East German director, writer, animator Günter Rätz died on May 1, 2024, in Dresden-Omsewitz Saxony, Germany. He was a month shy of turning 89. Born in Berlin on May 30, 1935, he was the son of a bricklayer but abandoned the profession of his father and worked as a puppeteer, discovered animation for himself in 1954 and thus came to the DEFA Studio for Animated Films in Dresden as early as 1955. In 1958 he completed the first of his more than 60 animated films. Rätz was responsible for the feature films “The Flying Windmill” (1981) and his only Euro-western “The Trail to the Silver Sea” (1987–1989), a Western satire that was awarded the "Golden Sparrow" in Gera in February 1991. Subsequently, Rätz wanted to film the Karl May novel “Unter Geiern” (Among Vultures) under the title "The Spirit of Llano Estacado"; the scenario was completed in June 1988. Filming began in the spring of 1990; the dialogues are recorded, and a song by the proven composer Arndt Bause is also played. After about 600 meters had already been filmed, the end follows. The work is abandoned due to lack of funds; around 600,000 marks from the film's budget were used to "clear the debt" of the DEFA animation studio during the monetary union.

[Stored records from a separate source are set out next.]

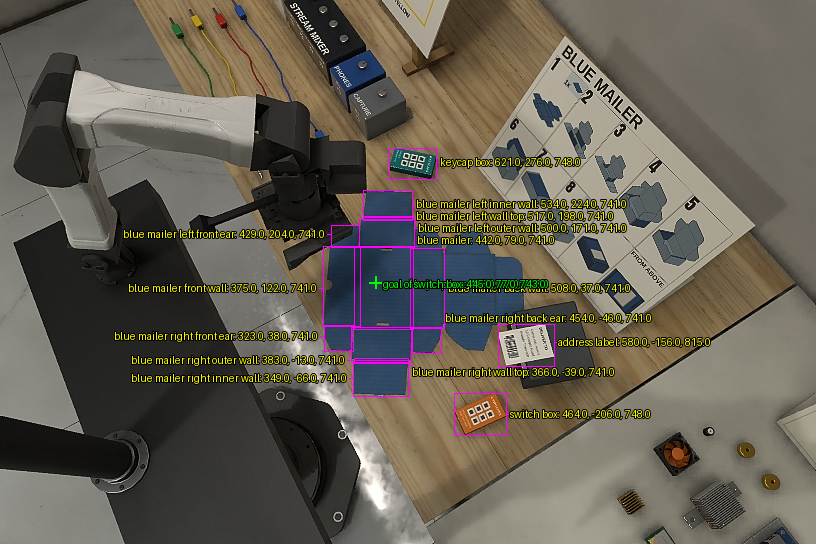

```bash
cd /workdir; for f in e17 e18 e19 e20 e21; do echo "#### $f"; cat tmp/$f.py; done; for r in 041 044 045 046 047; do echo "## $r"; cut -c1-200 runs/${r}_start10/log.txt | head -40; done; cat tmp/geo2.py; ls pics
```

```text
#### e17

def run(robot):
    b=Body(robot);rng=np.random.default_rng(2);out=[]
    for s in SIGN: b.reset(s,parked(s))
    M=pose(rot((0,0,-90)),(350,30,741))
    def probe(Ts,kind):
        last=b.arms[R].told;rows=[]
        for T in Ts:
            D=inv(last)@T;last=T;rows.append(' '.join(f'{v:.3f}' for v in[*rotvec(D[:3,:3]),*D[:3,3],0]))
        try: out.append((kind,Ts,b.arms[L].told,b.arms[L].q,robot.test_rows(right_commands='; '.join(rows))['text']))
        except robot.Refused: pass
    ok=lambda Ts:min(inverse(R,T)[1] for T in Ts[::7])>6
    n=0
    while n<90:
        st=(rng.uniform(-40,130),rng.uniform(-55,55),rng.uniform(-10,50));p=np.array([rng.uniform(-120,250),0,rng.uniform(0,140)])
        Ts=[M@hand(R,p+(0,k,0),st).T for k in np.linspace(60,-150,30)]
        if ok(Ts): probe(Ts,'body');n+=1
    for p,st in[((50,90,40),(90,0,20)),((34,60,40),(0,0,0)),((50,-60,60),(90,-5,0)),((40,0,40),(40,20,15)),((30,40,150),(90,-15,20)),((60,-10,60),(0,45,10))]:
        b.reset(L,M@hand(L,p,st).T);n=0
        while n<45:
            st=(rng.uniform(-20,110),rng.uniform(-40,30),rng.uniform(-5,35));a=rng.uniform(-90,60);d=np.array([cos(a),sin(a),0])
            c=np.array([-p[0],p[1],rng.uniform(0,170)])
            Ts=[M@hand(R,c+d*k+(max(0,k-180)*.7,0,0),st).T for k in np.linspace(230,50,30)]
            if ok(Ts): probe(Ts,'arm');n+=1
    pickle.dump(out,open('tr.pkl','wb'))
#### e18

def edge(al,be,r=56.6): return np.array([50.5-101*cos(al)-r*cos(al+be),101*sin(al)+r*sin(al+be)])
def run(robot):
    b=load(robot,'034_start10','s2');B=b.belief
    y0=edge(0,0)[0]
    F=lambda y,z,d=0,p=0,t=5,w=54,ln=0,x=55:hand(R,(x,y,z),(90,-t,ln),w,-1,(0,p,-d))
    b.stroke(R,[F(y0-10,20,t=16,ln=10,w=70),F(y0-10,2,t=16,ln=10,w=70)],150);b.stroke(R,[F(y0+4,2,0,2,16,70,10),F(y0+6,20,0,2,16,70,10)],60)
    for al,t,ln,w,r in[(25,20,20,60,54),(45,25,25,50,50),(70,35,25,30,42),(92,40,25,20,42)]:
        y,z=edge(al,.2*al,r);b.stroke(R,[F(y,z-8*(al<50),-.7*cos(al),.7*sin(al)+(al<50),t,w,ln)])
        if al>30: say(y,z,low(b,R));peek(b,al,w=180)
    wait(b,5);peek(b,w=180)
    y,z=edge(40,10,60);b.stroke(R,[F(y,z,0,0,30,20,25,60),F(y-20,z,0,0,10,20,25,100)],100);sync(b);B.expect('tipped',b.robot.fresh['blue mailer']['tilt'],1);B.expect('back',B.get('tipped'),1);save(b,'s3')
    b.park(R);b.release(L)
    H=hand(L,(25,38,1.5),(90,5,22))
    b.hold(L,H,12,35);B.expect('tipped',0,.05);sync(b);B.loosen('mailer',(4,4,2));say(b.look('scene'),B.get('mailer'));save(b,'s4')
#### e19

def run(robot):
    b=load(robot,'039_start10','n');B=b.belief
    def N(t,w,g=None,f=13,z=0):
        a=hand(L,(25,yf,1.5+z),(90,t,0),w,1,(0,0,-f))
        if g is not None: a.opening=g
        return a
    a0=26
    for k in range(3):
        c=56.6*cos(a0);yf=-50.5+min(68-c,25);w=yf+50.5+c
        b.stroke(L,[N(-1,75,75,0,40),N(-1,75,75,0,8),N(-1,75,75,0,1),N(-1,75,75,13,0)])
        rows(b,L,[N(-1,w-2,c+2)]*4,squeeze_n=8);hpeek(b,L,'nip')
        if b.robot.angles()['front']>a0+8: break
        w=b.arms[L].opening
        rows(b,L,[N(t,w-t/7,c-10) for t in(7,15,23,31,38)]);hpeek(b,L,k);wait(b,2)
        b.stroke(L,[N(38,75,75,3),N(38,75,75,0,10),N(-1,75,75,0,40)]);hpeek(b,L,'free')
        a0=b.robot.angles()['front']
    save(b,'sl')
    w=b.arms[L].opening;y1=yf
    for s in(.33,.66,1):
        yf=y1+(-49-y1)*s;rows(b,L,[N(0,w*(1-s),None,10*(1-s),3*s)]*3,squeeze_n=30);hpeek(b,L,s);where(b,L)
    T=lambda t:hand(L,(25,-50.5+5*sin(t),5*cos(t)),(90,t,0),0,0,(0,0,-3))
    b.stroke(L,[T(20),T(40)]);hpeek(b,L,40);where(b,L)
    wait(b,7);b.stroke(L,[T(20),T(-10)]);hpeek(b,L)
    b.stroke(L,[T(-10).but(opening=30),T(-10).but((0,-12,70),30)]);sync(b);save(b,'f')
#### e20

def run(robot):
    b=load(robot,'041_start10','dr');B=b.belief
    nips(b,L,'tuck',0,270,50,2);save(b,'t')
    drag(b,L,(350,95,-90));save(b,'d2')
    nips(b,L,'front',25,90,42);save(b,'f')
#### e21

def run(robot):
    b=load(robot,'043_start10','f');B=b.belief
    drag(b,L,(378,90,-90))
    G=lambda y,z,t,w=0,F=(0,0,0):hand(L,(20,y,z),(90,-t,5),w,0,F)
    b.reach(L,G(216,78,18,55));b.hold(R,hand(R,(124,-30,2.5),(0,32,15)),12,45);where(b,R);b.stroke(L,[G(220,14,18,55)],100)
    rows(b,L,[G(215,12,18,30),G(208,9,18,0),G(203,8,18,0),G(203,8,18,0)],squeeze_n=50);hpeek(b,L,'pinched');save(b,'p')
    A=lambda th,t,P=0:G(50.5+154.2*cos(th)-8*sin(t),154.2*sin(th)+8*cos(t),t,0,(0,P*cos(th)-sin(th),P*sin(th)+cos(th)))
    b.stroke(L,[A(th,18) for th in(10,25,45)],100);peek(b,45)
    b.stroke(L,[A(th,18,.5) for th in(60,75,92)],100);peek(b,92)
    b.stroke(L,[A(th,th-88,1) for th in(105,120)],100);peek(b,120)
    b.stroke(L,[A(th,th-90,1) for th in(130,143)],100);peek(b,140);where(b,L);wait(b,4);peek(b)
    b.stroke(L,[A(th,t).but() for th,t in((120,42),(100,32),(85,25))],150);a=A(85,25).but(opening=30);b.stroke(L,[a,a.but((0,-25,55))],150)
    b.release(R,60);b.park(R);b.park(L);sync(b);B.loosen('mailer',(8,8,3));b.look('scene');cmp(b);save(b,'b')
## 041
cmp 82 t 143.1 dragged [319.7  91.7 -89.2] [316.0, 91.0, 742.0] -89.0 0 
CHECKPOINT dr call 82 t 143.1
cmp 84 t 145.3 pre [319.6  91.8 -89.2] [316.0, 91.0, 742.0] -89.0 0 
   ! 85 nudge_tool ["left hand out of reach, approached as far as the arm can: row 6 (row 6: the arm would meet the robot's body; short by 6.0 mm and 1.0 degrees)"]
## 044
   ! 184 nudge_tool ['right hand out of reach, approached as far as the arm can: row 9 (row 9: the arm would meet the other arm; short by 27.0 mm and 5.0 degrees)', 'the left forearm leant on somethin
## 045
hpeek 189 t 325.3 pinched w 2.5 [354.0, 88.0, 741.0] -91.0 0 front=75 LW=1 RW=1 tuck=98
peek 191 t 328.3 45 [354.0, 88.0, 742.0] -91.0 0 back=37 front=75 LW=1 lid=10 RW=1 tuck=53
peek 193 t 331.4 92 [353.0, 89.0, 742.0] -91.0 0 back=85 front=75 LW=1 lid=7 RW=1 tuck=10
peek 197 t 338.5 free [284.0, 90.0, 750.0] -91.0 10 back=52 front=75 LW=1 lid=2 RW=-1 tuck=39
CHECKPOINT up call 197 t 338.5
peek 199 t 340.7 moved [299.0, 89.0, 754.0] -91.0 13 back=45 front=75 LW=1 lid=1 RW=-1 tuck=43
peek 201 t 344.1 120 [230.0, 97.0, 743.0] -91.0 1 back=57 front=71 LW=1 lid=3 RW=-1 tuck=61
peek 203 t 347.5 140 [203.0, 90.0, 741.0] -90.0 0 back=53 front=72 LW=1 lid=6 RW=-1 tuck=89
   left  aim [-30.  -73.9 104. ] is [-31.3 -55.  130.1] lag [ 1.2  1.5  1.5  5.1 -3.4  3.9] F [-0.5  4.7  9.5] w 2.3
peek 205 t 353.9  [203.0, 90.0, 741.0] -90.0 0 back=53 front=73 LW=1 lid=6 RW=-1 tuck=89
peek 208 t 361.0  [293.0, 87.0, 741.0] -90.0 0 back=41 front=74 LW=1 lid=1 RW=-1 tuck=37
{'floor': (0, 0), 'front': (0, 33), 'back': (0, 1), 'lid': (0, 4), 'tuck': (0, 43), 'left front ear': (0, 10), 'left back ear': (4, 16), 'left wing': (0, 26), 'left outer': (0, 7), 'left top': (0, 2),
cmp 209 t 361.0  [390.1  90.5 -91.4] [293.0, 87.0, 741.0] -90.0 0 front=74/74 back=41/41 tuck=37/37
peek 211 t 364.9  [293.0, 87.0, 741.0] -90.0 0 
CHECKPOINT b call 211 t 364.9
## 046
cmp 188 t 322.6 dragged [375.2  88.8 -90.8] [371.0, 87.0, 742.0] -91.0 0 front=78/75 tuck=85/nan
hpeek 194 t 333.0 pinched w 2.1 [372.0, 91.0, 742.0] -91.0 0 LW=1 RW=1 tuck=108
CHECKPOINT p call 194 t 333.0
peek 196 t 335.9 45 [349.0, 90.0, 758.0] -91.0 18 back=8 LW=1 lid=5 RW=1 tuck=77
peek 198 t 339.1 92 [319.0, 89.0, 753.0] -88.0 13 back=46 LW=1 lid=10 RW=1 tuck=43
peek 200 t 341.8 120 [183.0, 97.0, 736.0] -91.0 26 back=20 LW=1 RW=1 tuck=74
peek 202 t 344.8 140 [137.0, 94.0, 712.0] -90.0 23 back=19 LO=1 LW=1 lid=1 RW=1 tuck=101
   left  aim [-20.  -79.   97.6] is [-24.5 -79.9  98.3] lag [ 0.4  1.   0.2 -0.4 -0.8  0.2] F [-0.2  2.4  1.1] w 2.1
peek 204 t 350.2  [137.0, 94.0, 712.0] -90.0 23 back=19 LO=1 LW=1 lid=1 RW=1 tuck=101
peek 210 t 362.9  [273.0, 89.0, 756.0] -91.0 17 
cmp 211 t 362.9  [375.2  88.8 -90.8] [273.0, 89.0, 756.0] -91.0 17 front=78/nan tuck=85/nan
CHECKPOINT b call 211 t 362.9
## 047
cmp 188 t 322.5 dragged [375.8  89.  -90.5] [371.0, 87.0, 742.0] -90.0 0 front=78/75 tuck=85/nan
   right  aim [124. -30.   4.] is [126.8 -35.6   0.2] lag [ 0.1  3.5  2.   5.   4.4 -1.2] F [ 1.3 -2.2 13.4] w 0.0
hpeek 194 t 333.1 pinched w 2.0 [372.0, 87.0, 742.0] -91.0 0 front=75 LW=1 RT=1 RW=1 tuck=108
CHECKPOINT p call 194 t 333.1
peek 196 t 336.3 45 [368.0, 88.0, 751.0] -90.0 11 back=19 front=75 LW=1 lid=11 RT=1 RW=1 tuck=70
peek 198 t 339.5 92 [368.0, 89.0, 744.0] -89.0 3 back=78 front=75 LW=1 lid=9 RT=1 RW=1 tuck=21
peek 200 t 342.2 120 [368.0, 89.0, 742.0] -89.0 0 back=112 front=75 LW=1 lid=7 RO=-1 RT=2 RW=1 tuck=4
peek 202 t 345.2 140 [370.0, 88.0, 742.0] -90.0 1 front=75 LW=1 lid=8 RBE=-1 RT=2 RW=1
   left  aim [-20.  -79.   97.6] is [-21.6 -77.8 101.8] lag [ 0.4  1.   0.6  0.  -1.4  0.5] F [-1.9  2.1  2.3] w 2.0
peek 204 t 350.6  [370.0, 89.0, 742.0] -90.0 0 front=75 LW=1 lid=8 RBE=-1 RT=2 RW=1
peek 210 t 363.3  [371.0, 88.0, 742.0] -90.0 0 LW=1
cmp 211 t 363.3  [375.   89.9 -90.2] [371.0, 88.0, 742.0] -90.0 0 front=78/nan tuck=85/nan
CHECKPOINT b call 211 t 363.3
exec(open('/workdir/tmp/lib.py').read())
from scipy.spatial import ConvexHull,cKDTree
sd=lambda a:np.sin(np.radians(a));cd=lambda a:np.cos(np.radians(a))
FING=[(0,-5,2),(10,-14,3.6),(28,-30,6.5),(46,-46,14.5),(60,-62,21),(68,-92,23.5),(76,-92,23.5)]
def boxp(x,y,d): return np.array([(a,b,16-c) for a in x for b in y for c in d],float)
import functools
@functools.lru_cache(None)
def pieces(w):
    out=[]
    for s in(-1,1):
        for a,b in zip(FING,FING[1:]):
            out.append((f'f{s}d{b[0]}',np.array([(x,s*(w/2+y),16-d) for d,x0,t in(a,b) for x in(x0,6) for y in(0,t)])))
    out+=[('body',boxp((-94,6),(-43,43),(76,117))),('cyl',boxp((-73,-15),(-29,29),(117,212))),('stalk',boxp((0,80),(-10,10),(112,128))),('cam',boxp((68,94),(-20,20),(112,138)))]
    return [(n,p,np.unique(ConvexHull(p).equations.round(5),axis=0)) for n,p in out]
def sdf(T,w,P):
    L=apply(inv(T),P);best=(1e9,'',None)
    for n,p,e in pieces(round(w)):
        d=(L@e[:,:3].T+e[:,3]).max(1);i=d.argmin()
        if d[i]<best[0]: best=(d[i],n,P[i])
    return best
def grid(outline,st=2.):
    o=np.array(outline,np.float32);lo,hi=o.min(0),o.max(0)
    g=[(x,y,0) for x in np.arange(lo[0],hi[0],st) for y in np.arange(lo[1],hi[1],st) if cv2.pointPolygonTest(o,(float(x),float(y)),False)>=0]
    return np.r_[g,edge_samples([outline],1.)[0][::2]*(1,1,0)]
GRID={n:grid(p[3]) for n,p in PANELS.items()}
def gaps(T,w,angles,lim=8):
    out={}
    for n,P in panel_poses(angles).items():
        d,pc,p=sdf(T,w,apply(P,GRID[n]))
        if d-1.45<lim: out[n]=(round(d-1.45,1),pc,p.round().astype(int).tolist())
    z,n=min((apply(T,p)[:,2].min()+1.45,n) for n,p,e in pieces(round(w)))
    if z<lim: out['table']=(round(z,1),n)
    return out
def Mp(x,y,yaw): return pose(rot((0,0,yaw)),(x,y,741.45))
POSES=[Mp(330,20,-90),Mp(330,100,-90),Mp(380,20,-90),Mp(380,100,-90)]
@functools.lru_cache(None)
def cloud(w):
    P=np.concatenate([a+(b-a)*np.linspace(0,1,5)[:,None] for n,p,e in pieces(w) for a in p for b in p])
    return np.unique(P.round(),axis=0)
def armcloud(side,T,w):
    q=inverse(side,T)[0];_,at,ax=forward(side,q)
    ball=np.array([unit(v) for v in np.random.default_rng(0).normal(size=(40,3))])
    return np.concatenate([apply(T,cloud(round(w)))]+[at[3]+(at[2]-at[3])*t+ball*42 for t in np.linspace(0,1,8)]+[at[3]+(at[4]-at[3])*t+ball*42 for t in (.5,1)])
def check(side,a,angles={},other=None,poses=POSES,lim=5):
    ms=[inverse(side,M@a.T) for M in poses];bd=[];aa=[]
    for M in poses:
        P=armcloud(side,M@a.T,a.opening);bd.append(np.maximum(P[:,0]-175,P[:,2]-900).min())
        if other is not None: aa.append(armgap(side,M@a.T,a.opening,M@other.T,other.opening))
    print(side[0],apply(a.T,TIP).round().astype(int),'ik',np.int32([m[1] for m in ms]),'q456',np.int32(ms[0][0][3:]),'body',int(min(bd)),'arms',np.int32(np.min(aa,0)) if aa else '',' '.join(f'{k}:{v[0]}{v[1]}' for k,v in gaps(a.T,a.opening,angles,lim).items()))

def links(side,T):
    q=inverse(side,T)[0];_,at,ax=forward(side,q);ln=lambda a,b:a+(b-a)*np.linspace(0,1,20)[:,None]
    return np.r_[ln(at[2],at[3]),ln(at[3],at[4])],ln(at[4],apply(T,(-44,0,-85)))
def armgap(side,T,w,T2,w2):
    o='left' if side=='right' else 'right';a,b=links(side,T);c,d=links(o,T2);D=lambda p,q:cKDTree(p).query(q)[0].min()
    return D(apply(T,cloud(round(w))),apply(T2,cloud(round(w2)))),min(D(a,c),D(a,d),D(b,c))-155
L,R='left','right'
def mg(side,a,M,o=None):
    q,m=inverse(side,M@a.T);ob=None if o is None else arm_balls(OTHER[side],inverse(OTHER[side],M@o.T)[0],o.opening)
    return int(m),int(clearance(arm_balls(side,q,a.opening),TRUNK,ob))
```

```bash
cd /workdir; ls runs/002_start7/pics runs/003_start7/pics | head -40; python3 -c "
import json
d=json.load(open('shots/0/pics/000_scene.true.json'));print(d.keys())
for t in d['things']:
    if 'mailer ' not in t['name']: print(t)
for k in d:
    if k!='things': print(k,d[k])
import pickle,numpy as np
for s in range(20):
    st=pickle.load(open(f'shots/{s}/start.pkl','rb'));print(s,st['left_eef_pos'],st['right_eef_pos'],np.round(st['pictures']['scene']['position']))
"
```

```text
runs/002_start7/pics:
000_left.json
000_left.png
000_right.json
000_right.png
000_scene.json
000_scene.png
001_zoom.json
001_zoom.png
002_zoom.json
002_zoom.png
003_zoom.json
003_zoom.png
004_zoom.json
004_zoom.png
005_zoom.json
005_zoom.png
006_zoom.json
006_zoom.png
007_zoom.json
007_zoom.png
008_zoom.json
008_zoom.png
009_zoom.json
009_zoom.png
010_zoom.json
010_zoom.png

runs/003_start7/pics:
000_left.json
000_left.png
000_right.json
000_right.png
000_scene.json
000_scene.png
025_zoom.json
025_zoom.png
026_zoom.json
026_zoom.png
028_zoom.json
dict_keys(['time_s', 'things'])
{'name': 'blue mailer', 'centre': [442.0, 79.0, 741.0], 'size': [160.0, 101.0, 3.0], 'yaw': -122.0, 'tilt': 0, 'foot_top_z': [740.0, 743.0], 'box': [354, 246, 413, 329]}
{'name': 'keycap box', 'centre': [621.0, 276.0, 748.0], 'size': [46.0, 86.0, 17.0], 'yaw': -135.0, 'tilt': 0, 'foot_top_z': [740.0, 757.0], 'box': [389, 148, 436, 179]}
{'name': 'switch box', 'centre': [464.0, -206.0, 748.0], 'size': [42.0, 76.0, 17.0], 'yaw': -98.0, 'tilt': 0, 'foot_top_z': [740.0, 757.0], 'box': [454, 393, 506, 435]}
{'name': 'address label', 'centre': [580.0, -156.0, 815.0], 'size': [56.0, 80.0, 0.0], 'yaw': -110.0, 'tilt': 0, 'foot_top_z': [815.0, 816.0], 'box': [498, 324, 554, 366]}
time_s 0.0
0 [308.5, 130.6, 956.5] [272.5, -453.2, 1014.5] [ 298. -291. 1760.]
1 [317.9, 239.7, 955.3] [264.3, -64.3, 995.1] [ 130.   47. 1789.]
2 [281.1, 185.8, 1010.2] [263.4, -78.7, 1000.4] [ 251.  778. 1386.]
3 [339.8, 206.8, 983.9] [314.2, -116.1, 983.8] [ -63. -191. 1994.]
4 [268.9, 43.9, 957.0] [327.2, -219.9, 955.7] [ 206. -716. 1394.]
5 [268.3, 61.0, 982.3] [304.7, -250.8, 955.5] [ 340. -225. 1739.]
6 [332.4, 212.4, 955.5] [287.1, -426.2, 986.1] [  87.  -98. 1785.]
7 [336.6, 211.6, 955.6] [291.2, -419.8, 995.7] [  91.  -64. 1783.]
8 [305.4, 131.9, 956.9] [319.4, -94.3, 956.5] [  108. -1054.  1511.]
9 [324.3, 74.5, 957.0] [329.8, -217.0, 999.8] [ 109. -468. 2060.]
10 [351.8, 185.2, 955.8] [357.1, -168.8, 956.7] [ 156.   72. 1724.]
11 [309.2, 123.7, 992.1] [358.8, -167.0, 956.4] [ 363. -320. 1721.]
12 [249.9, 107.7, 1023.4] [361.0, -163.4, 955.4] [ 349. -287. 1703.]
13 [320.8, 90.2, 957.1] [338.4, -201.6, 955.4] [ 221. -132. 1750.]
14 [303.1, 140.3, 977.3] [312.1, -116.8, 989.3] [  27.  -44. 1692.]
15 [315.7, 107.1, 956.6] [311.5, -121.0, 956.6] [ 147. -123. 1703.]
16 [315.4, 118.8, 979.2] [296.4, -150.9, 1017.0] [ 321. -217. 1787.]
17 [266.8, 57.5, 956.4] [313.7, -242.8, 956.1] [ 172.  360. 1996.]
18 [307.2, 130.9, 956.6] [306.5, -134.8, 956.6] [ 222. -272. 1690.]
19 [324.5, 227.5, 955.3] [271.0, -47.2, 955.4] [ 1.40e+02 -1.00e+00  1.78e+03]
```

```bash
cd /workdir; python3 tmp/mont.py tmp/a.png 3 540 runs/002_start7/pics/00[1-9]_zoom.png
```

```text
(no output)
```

  • HENGSTLER, Jörg (Jörg Hengstler-Modry) - 10/31/1956, Germany - 2024, Oberkrämer, Brandenburg, Germany

German voice actor and dubber died sometime this year but no specific date or place is known. Born in Germany on October 31, 1956, he was 67 years old. News of death was learned from an Instagram post by fellow dubber Peter Flechtner. Hengstler has1,295 credits on the German dubbing database Deutsche Synchronkartei. Jörg voiced several Euro-westerns including Juan Vallejo in 1968’s “Zorro the Fox”; the lieutenant in the animated “Lucky Luke” (1984); “The New Zorro” 1990-1993 TV series where he was the German voice of Nigel Terry, Roddy Piper, Vincenzo Nicoli; the “Lucky Luke” TV series in 1991 where he voiced Neil Summers and Steve Cormier and 1994’s “Troublemakers” where he voiced Summers once again. He was the German voice Brad Johnson in the 2008 TV film “Copperhead”, and the voice of Ronan Vibert in the 2012 TV mini-series “Hatfields and McCoys”.


  • ANDREINI, Gabriela (Gabriella Baistrocchi) - 4/16/1938, Naples, Campania, Italy - 4/28/2024, Salerno, Naples, Campania, Italy

Italian actress Gabriella Andreini died in Salerno, Italy on April 28, 2024 one week after her 86th birthday. She was born Gabriella Baistrocchi on April 16, 1938 in Naples. She moved to Rome at a very young age to attend acting courses at the National Academy of Dramatic Art. After graduating, one of his first roles was with the Gassman-Randone company in Shakespeare's “Othello”. She also had the opportunity to work, with some frequency, in television prose: in 1957 in O'Neill's “Fermenti” directed by Carlo Ludovico Bragaglia, then in Turgenev's “A Month in the Countryside” and in several episodes of ‘Le inchieste del commissario Maigret’, directed originally by Mario Landi. She then appeared in around 30 films and TV series from 1957 to 1979 but never in a leading role. Gabriela also was a film dubber working mainly in cartoons and on Rai radio. Andreini appeared in two Spaghetti westerns as Nina in “Zorro the Rebel” in 1966 and as Miss Peabody in 1974’s “The Crazy Adventures of Len and Coby”.